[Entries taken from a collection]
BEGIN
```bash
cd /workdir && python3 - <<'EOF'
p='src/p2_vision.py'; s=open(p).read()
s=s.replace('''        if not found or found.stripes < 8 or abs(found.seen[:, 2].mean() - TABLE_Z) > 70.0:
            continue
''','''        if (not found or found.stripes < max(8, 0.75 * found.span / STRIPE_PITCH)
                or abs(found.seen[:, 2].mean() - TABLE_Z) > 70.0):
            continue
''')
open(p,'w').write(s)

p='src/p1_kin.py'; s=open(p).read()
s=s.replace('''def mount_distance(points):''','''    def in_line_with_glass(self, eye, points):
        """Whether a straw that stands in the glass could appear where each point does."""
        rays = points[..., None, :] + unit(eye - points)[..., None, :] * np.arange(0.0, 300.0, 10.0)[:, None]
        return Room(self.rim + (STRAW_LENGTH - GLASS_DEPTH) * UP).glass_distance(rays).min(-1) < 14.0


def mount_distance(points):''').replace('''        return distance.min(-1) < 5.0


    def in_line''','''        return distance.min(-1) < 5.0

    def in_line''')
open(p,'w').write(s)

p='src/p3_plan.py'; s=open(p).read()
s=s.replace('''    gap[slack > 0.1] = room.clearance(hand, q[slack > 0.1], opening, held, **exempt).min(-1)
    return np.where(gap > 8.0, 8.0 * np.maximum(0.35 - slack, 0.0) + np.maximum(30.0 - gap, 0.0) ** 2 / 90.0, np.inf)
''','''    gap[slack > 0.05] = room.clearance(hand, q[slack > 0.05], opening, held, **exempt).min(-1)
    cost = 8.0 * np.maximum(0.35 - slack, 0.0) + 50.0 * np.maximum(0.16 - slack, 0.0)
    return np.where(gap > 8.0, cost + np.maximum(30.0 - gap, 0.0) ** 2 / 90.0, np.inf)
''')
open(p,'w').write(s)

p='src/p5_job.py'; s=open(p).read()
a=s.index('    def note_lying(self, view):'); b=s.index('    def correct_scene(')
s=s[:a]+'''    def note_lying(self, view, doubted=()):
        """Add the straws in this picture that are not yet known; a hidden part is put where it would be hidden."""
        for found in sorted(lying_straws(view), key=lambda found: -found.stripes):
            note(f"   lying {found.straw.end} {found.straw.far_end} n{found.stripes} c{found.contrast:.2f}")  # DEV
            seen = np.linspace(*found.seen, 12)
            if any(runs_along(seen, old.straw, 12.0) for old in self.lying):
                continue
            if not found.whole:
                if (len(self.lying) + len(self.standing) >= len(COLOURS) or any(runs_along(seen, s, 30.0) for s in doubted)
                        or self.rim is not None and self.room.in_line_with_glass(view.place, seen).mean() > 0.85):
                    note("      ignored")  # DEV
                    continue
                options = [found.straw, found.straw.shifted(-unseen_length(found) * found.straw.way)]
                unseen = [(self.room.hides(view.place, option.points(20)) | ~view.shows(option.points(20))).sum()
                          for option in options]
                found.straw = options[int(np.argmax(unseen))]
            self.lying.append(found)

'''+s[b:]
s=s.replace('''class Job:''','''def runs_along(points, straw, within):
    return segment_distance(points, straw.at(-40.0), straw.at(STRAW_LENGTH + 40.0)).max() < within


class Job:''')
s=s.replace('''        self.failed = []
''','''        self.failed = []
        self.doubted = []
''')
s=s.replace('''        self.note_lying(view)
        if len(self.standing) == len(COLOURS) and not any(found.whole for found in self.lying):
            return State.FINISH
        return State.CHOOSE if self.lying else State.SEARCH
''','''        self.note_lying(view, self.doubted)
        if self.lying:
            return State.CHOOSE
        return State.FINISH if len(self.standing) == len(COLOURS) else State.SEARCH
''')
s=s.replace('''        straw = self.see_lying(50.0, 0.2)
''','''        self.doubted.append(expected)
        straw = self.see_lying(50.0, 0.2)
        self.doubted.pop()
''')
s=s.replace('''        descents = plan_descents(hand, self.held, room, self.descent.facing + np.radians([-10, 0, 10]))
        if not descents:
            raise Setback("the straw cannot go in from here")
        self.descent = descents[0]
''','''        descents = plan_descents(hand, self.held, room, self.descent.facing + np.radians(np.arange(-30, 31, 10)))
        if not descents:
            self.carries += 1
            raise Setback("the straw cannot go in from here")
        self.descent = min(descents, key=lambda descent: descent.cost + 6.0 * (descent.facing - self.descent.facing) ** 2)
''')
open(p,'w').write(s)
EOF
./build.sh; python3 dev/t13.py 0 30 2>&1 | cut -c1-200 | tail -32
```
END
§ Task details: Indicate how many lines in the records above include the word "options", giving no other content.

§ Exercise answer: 3